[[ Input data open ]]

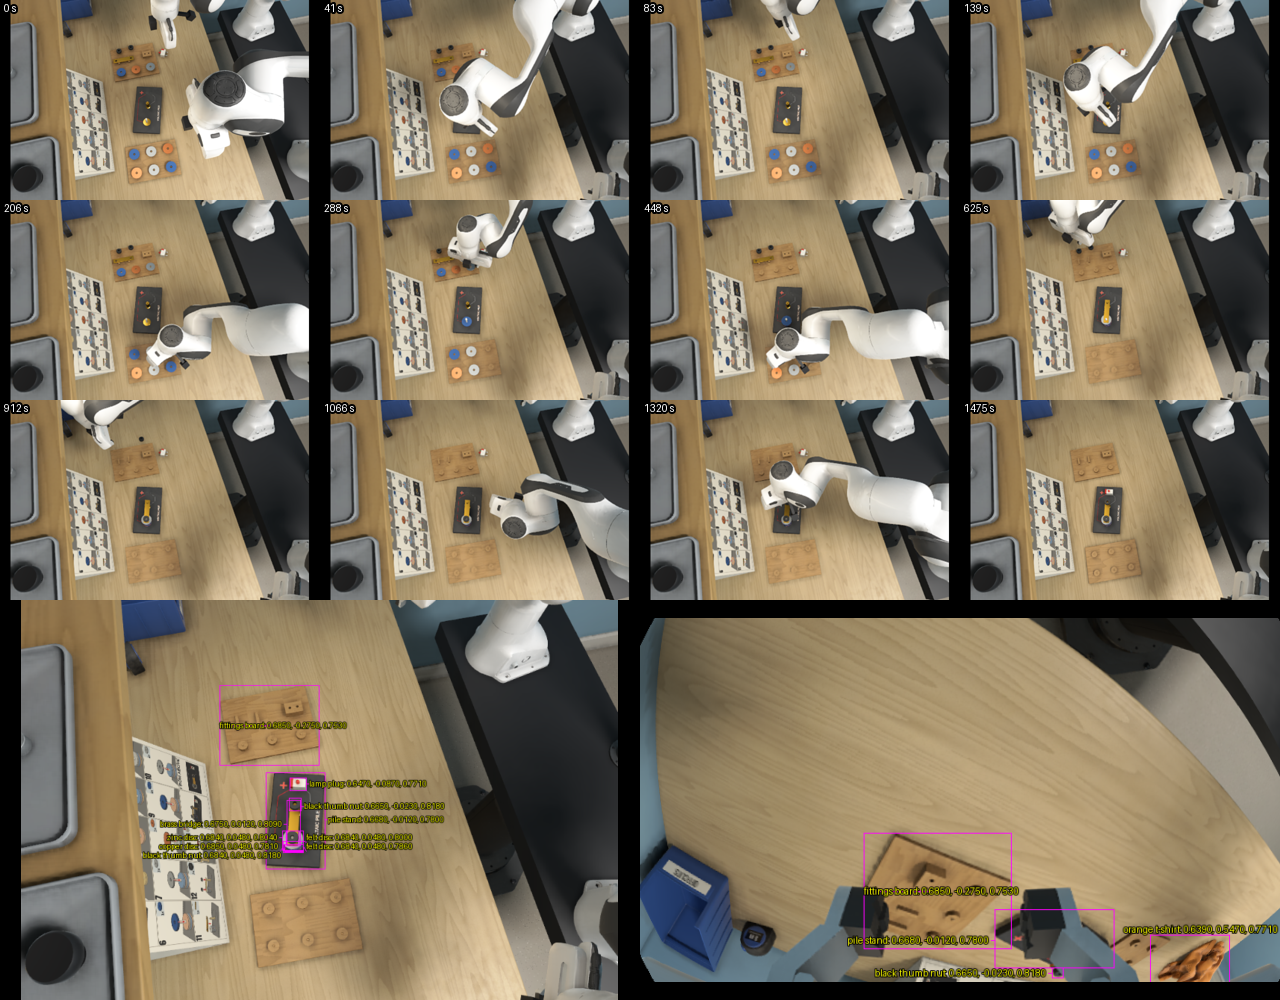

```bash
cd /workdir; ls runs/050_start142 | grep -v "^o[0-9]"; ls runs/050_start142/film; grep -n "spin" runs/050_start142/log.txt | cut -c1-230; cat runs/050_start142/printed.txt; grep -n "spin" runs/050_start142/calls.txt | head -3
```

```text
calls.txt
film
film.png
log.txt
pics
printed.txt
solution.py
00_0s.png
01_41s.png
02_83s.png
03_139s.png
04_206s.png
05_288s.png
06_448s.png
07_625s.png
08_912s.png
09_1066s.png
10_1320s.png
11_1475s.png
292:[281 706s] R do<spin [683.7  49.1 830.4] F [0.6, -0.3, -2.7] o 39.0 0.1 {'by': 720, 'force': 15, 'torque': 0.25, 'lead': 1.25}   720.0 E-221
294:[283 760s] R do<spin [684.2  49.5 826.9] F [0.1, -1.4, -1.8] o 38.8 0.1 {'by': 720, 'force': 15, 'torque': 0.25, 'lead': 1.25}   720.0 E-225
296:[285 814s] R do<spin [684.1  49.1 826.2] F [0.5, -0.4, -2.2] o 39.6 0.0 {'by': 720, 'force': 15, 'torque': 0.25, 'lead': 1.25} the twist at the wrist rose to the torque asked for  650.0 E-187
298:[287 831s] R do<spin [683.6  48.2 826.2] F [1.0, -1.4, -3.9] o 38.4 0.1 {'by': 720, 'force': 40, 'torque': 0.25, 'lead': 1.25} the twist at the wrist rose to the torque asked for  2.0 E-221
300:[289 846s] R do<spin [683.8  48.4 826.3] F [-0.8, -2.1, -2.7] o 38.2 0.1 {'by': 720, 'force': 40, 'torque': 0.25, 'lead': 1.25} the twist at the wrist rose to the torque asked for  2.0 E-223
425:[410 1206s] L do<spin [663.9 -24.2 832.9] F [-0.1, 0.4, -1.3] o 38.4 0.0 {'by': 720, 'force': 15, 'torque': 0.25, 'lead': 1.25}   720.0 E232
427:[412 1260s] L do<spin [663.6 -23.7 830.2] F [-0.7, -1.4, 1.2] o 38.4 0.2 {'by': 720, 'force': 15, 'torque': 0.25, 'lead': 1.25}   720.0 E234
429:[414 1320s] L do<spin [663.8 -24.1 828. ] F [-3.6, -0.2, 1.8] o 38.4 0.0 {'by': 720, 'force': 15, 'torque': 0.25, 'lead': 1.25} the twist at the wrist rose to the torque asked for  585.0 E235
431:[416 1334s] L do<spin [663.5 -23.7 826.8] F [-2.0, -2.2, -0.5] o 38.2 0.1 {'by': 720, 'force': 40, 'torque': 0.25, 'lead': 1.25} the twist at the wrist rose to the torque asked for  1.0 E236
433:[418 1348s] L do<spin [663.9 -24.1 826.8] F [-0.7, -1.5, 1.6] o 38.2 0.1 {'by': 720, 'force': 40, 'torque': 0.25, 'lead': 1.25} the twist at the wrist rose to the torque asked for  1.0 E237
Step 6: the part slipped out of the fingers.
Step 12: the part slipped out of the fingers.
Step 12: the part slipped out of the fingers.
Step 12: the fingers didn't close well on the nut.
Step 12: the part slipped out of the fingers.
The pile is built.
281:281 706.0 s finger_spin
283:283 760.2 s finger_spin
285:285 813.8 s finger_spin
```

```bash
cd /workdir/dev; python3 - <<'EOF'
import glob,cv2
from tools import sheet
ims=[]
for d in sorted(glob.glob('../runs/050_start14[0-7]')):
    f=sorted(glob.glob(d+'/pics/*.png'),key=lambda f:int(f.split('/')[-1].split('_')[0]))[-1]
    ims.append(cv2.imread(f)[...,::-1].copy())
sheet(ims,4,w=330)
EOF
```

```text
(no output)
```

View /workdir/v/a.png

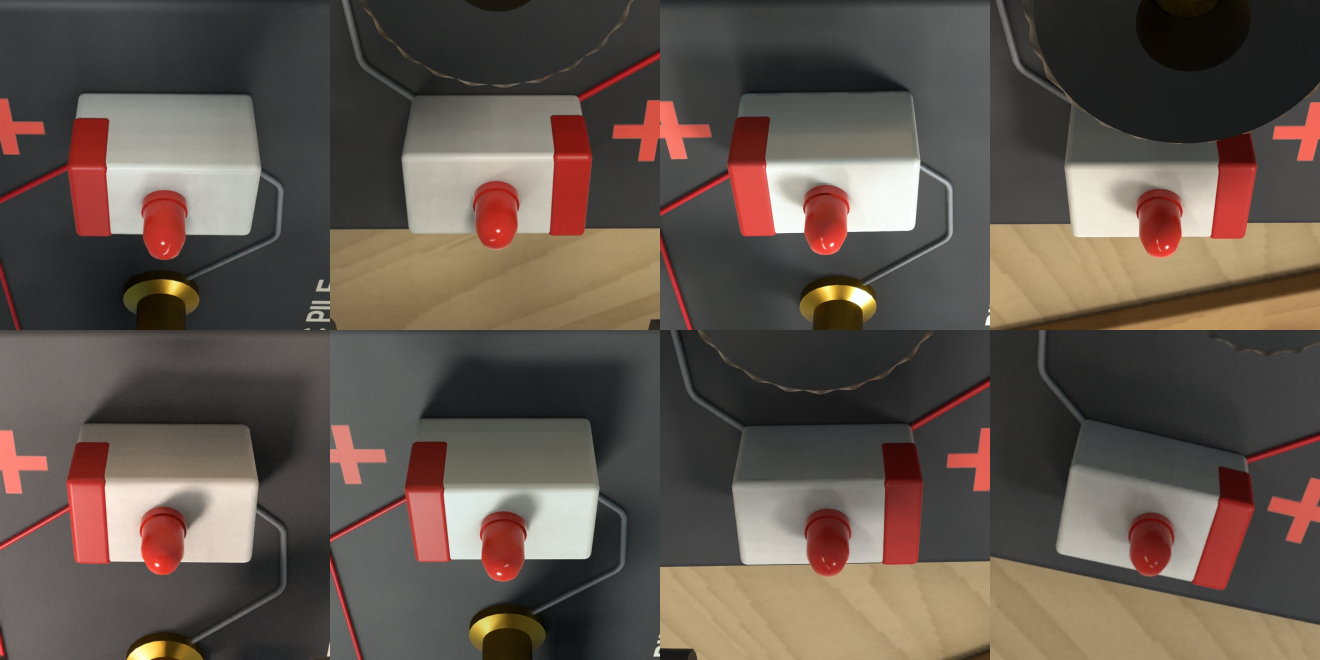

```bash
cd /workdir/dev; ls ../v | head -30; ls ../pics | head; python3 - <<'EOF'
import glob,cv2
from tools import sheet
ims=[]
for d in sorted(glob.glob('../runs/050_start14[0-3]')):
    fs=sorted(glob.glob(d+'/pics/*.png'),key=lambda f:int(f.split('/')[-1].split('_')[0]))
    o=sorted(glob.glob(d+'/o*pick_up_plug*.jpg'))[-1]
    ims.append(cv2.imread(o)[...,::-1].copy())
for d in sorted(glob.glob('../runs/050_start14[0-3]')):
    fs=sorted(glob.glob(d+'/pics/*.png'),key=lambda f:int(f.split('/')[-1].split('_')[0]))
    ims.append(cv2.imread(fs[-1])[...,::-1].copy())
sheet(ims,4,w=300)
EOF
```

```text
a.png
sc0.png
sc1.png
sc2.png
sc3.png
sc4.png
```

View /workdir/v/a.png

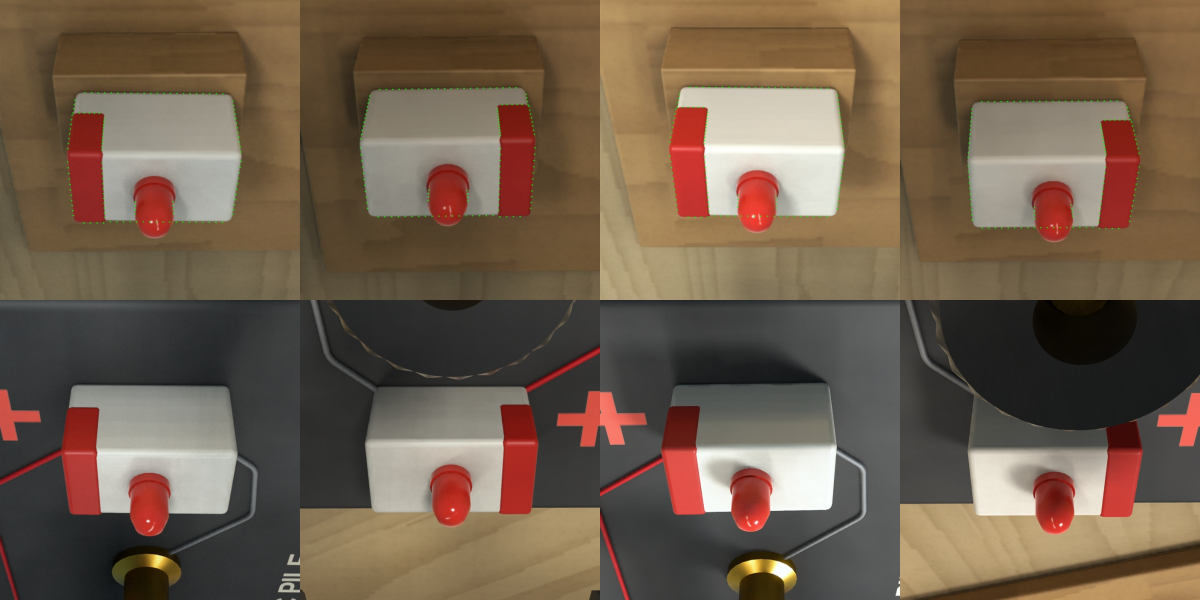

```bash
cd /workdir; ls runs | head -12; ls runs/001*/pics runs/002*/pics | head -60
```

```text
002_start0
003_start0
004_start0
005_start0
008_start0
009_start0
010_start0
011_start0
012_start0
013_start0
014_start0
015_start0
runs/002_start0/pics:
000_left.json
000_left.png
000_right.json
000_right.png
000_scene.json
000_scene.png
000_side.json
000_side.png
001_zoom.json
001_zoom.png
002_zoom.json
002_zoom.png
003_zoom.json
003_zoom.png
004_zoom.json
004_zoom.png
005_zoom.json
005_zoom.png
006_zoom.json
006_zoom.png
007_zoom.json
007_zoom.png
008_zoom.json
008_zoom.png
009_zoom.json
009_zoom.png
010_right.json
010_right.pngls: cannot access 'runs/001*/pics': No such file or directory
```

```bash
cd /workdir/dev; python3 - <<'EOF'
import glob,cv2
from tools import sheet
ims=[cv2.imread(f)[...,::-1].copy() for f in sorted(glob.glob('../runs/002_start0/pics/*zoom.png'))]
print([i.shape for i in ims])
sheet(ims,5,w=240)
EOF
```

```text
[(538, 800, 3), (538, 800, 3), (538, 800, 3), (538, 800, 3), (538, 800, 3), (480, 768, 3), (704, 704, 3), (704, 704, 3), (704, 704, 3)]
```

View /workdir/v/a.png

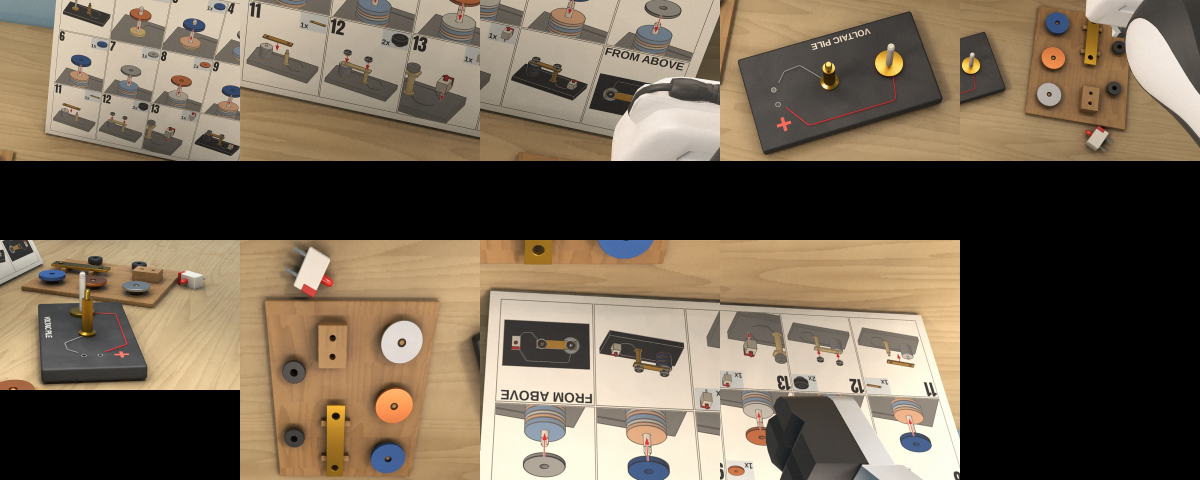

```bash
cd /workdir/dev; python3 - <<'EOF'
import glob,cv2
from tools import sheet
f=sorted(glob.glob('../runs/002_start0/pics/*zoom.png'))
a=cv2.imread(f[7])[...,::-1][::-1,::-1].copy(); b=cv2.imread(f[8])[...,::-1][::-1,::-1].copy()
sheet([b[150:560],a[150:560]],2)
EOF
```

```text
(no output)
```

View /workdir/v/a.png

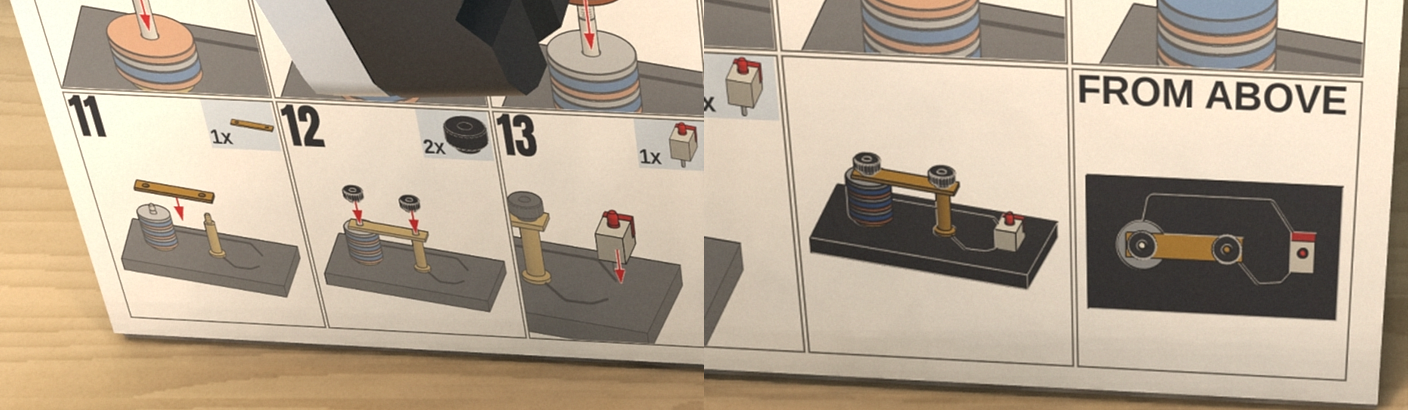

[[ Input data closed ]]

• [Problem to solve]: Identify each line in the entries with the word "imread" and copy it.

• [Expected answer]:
    ims.append(cv2.imread(f)[...,::-1].copy())
    ims.append(cv2.imread(o)[...,::-1].copy())
    ims.append(cv2.imread(fs[-1])[...,::-1].copy())
ims=[cv2.imread(f)[...,::-1].copy() for f in sorted(glob.glob('../runs/002_start0/pics/*zoom.png'))]
a=cv2.imread(f[7])[...,::-1][::-1,::-1].copy(); b=cv2.imread(f[8])[...,::-1][::-1,::-1].copy()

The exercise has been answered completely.